When we first talked on Grindr, he was looking mainly for a hookup. He had an amazing body, but I was making an effort to calm down with the hookups. I told him I was looking for something more substantial. He was very interested in this response, but he already showed his cards. I knew he was there more for sex. We agreed to meet up for a drink sometime, and I went to bed.

Tuesday morning, I let my hormones get the better of me. I woke up horny as usual, and I found him on Grindr once again. I asked him if he wanted to come over. The conversation quickly morphed into sexual territory.

We both talked about a few fantasies, and I quickly learned he had an adventurous side. I was very turned on, so I told him to come over. He explained he needed to shower but would be up for coming over. I too showered in anticipation of his arrival.

While we talked about our fantasies, we discussed a little fun when he arrived. I told him how hot it would be if he undressed in the hallway before entering my apartment while I watched through the peek hole. He was more than enthusiastic about this and agreed.

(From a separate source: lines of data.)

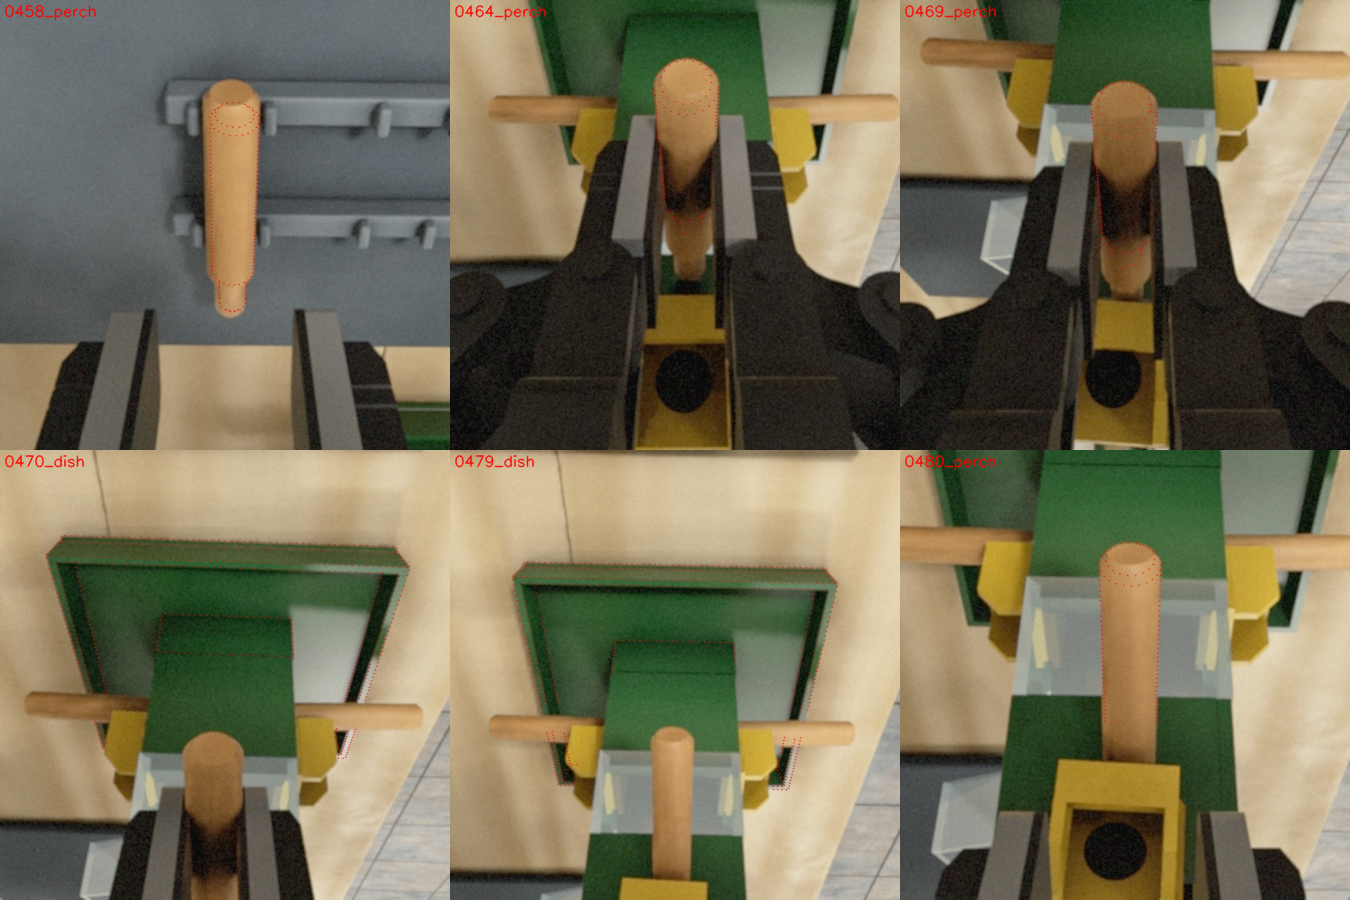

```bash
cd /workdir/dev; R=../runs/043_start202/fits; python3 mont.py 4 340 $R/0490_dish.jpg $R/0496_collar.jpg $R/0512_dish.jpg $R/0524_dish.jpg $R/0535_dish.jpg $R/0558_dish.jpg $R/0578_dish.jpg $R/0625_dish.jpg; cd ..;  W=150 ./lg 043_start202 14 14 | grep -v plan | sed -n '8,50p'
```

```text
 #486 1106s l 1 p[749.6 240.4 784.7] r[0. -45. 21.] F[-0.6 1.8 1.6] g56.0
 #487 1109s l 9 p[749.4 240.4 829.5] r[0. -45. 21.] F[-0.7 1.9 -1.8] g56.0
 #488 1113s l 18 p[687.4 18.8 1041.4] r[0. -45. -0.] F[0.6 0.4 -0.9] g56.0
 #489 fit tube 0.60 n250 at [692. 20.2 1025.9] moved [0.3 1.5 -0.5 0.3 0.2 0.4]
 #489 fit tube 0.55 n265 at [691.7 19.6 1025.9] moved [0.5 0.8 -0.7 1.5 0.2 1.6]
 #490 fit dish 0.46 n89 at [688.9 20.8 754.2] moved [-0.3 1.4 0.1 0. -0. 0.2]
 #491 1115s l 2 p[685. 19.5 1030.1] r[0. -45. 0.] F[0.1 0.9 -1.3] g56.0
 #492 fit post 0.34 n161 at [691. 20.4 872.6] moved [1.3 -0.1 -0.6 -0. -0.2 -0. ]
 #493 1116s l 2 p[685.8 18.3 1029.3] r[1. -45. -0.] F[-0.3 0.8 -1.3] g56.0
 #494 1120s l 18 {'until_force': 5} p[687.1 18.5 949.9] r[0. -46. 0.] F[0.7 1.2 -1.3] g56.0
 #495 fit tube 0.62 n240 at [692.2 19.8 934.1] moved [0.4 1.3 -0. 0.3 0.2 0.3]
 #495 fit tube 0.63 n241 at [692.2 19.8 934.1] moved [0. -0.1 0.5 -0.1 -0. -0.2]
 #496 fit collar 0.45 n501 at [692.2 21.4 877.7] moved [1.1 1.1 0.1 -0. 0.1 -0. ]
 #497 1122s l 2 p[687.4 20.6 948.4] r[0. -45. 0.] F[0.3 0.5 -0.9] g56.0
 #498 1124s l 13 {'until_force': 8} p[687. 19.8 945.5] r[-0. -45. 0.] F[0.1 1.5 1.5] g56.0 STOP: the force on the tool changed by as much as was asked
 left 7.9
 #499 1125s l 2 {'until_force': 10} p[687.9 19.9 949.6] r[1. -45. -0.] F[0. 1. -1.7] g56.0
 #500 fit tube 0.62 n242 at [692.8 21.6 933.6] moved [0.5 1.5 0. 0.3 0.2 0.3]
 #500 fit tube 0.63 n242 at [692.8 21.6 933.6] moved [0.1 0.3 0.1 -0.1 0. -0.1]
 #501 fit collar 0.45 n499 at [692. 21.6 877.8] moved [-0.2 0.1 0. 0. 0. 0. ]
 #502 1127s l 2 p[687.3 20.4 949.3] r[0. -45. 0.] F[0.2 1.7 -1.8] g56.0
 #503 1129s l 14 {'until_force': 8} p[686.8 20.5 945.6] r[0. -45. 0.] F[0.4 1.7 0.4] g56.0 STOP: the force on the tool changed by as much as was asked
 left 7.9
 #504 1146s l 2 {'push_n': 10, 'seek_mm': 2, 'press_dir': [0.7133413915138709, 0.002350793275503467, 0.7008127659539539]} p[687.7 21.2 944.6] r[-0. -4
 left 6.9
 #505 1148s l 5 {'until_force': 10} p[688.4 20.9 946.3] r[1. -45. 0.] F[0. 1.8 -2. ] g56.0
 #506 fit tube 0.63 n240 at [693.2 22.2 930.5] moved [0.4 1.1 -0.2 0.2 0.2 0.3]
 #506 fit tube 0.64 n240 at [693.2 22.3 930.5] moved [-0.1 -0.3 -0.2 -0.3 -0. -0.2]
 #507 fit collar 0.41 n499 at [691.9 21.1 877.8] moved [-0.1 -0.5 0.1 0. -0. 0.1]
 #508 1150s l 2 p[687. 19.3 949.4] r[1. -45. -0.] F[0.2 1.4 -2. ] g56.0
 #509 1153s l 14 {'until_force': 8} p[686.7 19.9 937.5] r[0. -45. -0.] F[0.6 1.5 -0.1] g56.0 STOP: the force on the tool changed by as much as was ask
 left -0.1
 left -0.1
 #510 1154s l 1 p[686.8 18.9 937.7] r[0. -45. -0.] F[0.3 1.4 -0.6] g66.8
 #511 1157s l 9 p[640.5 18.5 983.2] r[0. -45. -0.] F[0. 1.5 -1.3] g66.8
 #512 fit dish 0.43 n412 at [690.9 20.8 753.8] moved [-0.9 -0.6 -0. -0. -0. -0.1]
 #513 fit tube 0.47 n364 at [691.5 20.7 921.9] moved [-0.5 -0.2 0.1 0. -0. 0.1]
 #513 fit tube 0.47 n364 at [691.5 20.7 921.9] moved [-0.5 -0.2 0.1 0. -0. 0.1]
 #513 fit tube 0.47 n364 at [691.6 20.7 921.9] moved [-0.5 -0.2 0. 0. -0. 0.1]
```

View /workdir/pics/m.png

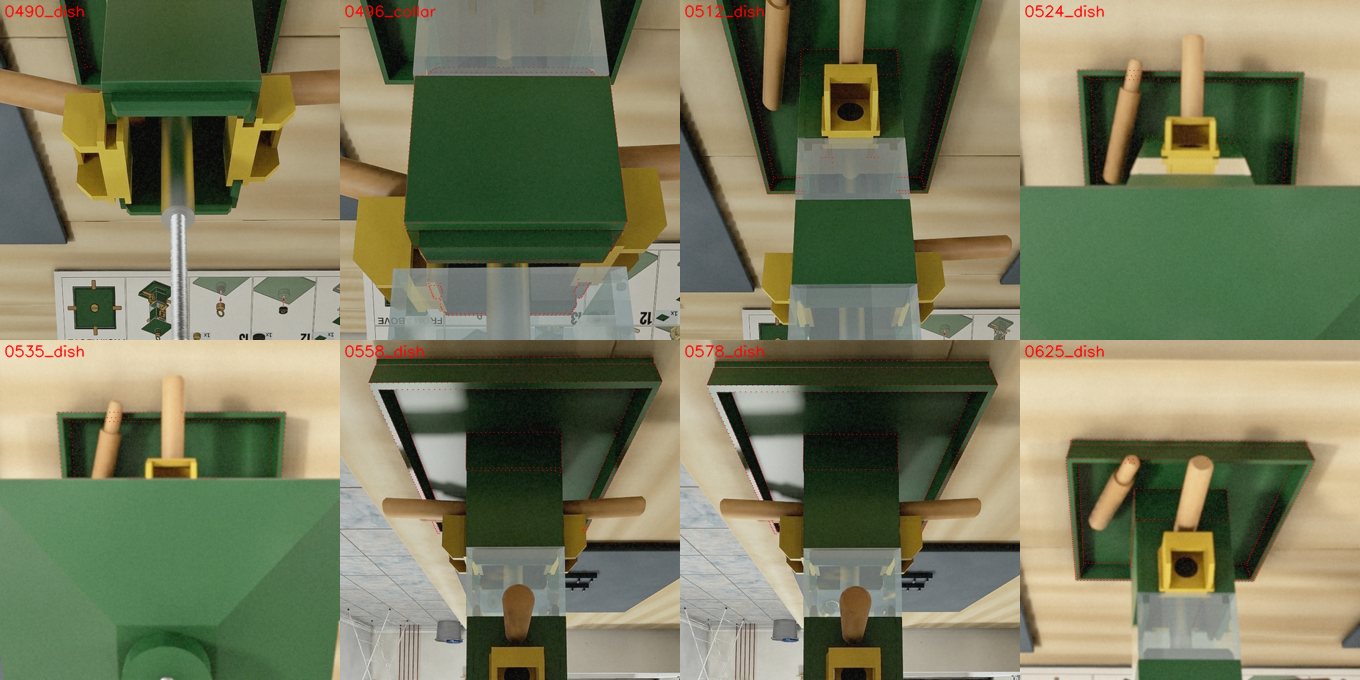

When he arrived at my apartment, I buzzed him in. He came to the door and did exactly as we discussed. I was so incredibly turned on watching from the other side of the door. When he was left in his boxer briefs, he knocked. I let him in and led him to my room. We chatted very short bit before we started making out. He stripped me down to my boxers as well, and we embraced each other while we made out on the bed.

He had a great body — Plenty of muscles and lots of definition. He had the cutest smile as well! Warning: The following may be too graphic for some. This escalated, and the boxers ended up on the floor. I couldn’t keep my hands off him. He was the best looking guy I’d been with in a long time. He was also one of the best kissers I’d been with since I can remember.

Before he came over, we chatted about positions. He told me he usually was a top, but he wanted to bottom for me. He told me he had little experience in the area, but wanted to try it out with me. As things escalated, I whispered in his ear my desires and asked him if I should get a condom and lube. He enthusiastically said yes.

I made sure to take things VERY slow. I was treating him as if he was a virgin — Not my first. It took a little time, but after a short bit, he was very much enjoying himself. I could see waves of goose bumps flowing over his body. It was incredibly sexy. I’d finally found a match for passion in the bedroom. He had the right mix of intimacy and sex, and I was thoroughly enjoying myself.

It became necessary to take a break so he could catch his breath. We talked while he relaxed, mixed in with some more passionate kissing. After some time, we made our way to the edge of the bed and tried a new position, which we both thoroughly enjoyed. It’d been a long time since I was with a man in which I felt our bodies become truly one.

When he had his fill and couldn’t take anymore, we laid next to each other and pleasured ourselves. For once, it didn’t take me too long before I finished. He made a comment about being impressed, but was unable to finish himself. I immediately pegged him as someone who had the same problem I did.

We laid there for some time cuddling. I took a lot of time to take in his smile. It lit up his entire face. He was very cute. He is of a Middle-Eastern decent, which I would never say is my type, but I was really attracted to him.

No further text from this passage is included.